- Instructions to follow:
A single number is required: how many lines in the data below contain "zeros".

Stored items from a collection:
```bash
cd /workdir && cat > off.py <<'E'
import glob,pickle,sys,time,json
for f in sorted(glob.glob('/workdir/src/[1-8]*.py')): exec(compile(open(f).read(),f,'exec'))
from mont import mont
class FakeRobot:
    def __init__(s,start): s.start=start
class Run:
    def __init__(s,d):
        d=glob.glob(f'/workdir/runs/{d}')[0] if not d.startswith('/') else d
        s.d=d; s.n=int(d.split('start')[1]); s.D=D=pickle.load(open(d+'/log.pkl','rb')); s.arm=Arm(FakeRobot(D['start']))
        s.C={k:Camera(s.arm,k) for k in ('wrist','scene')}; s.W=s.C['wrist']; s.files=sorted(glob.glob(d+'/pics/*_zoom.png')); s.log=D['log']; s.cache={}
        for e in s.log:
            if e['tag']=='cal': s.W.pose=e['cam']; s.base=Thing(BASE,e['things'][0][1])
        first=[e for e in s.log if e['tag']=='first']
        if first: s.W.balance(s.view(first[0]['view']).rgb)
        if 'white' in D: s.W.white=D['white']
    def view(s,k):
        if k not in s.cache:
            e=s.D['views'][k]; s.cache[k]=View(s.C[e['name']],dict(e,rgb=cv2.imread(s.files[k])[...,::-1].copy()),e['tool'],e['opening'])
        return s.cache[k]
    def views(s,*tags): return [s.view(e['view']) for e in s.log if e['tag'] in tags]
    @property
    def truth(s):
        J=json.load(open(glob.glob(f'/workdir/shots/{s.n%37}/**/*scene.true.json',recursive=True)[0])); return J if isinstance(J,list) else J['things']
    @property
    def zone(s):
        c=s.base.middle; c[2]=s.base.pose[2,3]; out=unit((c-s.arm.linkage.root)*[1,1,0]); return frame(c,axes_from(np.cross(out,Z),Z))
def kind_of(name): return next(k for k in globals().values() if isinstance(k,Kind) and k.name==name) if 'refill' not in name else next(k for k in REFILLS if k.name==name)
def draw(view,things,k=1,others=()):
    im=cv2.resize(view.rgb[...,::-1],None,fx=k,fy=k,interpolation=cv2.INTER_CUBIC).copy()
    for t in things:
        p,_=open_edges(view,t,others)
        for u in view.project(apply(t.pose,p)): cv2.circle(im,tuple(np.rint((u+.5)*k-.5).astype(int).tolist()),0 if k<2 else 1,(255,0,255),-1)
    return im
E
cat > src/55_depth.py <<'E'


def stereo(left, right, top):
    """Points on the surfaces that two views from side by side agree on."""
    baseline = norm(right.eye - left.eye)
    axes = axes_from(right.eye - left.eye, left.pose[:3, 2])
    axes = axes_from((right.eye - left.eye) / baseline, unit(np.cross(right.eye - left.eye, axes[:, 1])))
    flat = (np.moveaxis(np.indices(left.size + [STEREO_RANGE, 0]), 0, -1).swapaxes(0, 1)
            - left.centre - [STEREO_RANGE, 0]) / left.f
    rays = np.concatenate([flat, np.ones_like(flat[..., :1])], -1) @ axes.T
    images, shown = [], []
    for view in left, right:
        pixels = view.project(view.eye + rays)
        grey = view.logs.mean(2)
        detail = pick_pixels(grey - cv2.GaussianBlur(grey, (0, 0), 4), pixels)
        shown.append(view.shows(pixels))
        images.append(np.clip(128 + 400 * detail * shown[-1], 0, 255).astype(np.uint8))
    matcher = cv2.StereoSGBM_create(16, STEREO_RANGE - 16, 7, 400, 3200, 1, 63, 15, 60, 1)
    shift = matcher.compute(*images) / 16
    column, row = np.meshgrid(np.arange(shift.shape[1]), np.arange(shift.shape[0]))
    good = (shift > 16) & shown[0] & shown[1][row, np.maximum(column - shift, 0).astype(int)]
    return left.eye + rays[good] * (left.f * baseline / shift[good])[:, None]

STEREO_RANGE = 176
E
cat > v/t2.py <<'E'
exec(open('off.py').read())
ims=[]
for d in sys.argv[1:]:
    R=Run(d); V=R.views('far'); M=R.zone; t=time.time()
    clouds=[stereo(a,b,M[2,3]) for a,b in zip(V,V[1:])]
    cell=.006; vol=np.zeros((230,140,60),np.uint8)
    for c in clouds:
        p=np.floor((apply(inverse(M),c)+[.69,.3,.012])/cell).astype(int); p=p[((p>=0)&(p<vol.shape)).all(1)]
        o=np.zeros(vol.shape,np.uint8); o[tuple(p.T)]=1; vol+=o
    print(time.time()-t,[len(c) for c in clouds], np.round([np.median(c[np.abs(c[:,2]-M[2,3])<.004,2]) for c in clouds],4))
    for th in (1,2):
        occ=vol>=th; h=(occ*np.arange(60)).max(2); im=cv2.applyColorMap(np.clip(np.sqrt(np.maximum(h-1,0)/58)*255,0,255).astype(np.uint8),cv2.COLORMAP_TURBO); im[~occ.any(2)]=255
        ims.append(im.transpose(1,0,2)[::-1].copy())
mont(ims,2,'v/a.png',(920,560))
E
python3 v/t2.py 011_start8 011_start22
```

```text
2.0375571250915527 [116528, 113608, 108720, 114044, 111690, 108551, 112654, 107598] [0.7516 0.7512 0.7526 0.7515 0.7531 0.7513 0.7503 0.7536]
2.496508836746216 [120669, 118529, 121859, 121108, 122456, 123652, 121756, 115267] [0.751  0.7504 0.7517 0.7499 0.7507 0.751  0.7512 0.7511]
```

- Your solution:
2